Eclipse Resources Corp. continued to push the horizontal boundaries of its pure-play Ohio drilling program during the third quarter, setting yet another “super lateral” record and barreling ahead with development of the state’s Marcellus Shale, where it hopes to apply the lengthy techniques.
The company drilled its first super lateral well last year, the Purple Hayes 1H in the condensate window of Guernsey County, to a horizontal length of 18,544 feet, and it had drilled 10 more by the end of the third quarter. Eclipse defines any lateral longer than 15,000 feet as a super lateral. The company drilled about 10 net wells during the quarter, four with average lateral lengths of 17,500 feet.
“Eclipse is working to create a reputable program that seeks to push out the boundaries of technical feasibility, while showing material improved returns and improving [estimated ultimate recoveries],” said COO Oleg Tolmachev during the company’s third quarter earnings call. CEO Benjamin Hulburt added that the company is “constantly striving” for innovation with its drilling program, which he said is aimed at lowering drilling and completion costs in the company’s Utica core.
Eclipse set a new record during 3Q2017, drilling the Mercury 5BH in the Utica condensate window to a lateral length of 20,800 feet in 13 days from spud to total depth. That shatters the company’s previous record, set with the Outlaw C 11H’s 19,500 foot lateral. Operators across the country have been targeting core acreage, focused on optimizing development with longer laterals and shorter stage spacing, but Eclipse’s management has repeatedly plugged its program, making long laterals the main storyline of its operations.
“We continue to believe that this type of well design and operational performance is poised to disrupt the conventional notion of play economics, as it spreads to other fixed costs associated with the pad development and the vertical portion of the well over a longer completed lateral,” Tolmachev said.
In the latest quarter, Eclipse started turning in line five wells in the Utica condensate area, including the Great Scott 3H (19,200-foot lateral) and the Outlaw. Three other wells have an average lateral length of 10,300 feet. The Great Scott and Outlaw have reached an average 24-hour production rate of 3,300 boe on restricted choke, consisting of 68% liquids.

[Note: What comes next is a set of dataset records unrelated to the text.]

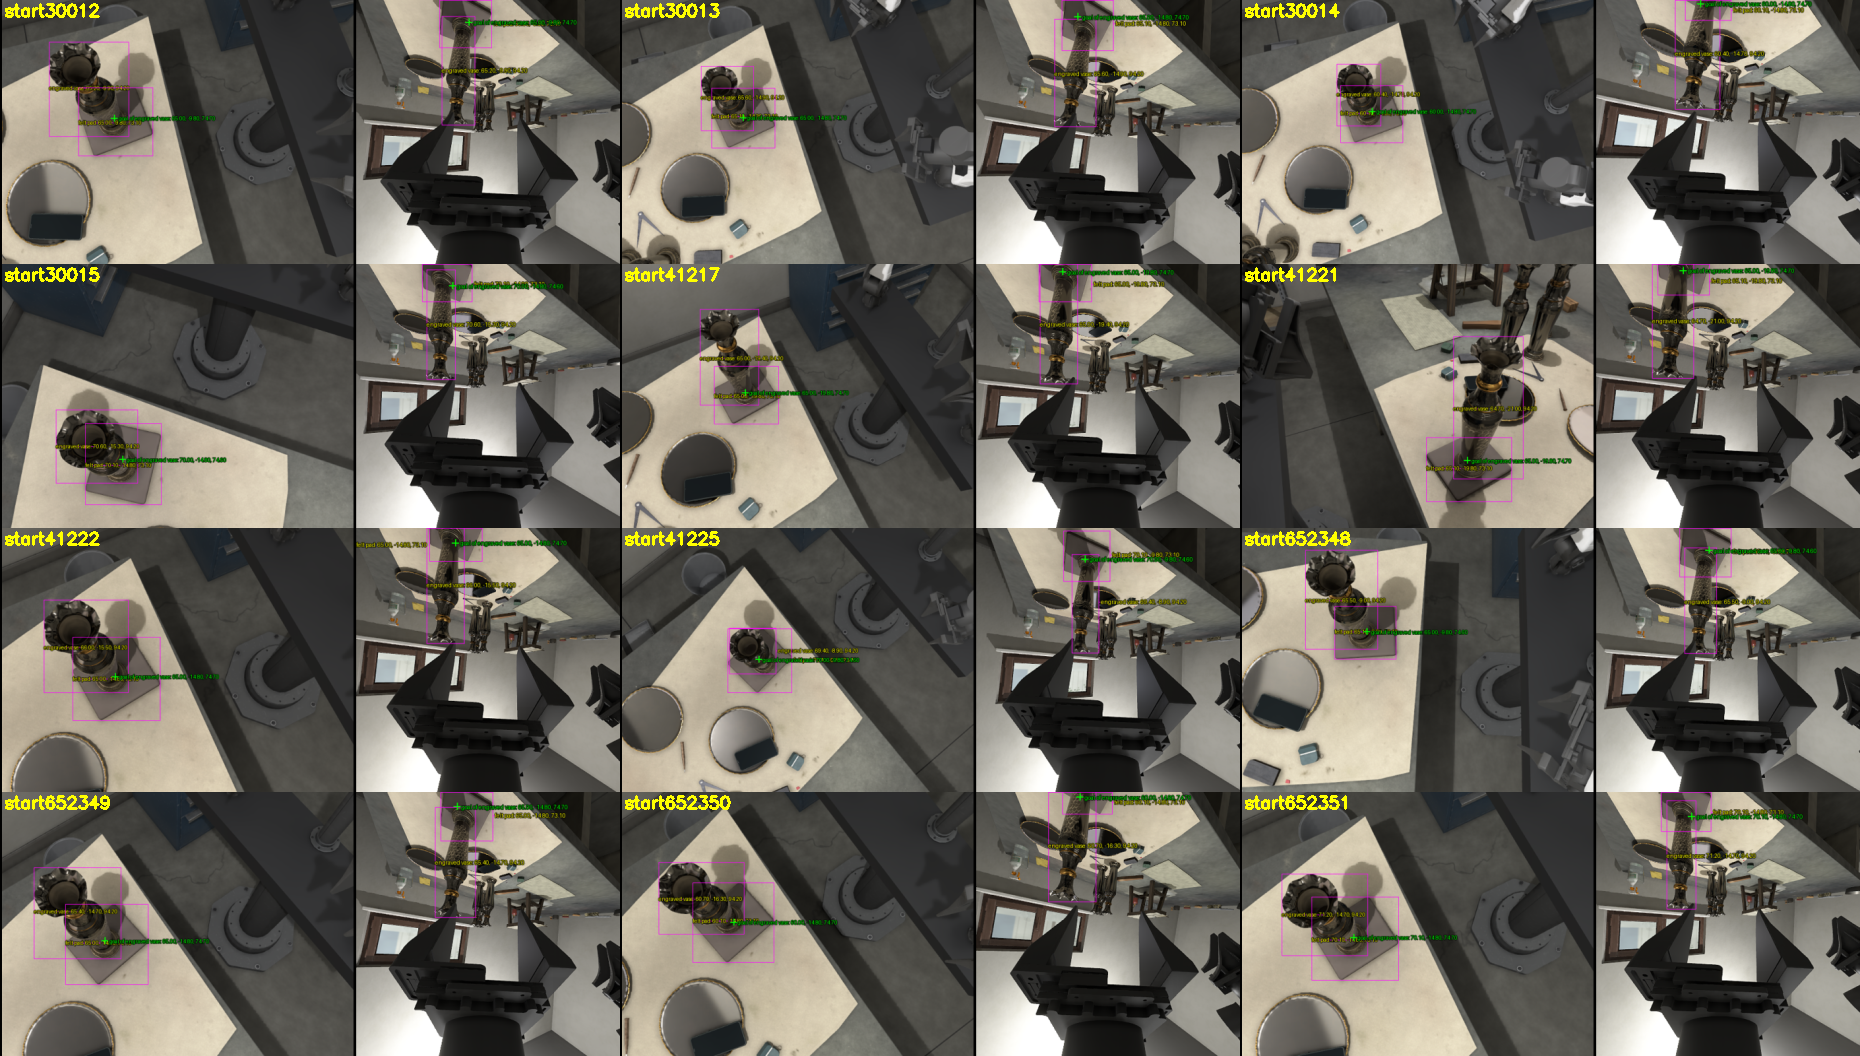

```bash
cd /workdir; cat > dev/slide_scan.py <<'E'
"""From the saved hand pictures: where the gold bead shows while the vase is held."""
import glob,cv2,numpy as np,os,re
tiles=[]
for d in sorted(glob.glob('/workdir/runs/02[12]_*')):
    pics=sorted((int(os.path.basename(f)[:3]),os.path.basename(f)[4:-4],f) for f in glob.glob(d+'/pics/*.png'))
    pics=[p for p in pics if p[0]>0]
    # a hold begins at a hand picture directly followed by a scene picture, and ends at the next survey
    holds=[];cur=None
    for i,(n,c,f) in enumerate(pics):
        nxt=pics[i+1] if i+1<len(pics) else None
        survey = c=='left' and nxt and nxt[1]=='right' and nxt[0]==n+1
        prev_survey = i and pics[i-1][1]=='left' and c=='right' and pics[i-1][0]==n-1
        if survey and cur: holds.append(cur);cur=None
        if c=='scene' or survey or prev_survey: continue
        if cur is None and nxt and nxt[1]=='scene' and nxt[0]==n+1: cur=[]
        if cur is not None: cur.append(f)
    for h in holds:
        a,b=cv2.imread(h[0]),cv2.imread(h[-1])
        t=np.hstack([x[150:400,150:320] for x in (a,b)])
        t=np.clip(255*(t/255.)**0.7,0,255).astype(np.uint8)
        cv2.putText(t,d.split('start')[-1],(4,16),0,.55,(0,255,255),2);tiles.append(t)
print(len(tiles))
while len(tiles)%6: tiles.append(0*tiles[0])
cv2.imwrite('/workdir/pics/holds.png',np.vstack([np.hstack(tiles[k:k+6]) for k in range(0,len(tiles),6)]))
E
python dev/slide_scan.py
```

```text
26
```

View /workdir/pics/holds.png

“We have maintained our focus on extending the lateral length of all the wells we drilled during the year and now estimate that we will have an average lateral length in 2017 of over 13,700 feet, while estimating that the average lateral length will grow to over 16,000 feet in 2018,” Tolmachev said. Prior to the Purple Hayes, the company’s laterals averaged about 8,000-10,000 feet.
Eclipse has nearly 114,000 net acres across just five Ohio counties. While most of the land is prospective for the Utica, about 14,000 acres overlays the liquids-rich Marcellus, which is largely unproven in that part of the basin. Eclipse operates just one producing Marcellus well in the state.
Eclipse is in the process of completing a stacked pay pad in Monroe County, where two Marcellus condensate wells are expected to be turned to sales in January. Management has previously said that the company would like to apply its super lateral techniques in the Marcellus, where it could be more tricky given the formation’s geological characteristics.
“If the Marcellus wells perform as anticipated, this Marcellus condensate acreage could generate returns consistent with our best Utica acreage and include over 70 risked, 10,000-foot lateral locations that we could then develop in conjunction with our dry gas Utica position in this area of Ohio,” Tolmachev said.
Eclipse produced 353 MMcfe/d during the third quarter, well above the 221.6 MMcfe/d it produced in the year-ago period and the 287.8 MMcfe/d it produced in 2Q2017 as it’s continued to shake off the rust of the downturn and gain momentum throughout the year. The company is planning to add a second completion crew in 1Q2018.
Hulburt said a $325 million drilling joint venture with GSO Capital Partners affiliate Sequel Energy Group LLC, expected to provide more financial flexibility, is on track to close in the next month. The agreement was initially expected to be finalized at the end of September, but the parties have been working to put the finishing touches on binding documents, and it must be approved by the U.S. Securities and Exchange Commission.
Average realized prices, including cash-settled derivatives and firm transportation expenses, increased to $2.59/MMcfe in 3Q2017 from $2.51/MMcfe in 3Q2016 to. Revenue also increased to $91.5 million from $54.5 million.
Eclipse reported a net loss of $16.7 million (minus 6 cents/share) for the third quarter, compared with a net loss of $25.9 million (minus 10 cents) in the year-ago period.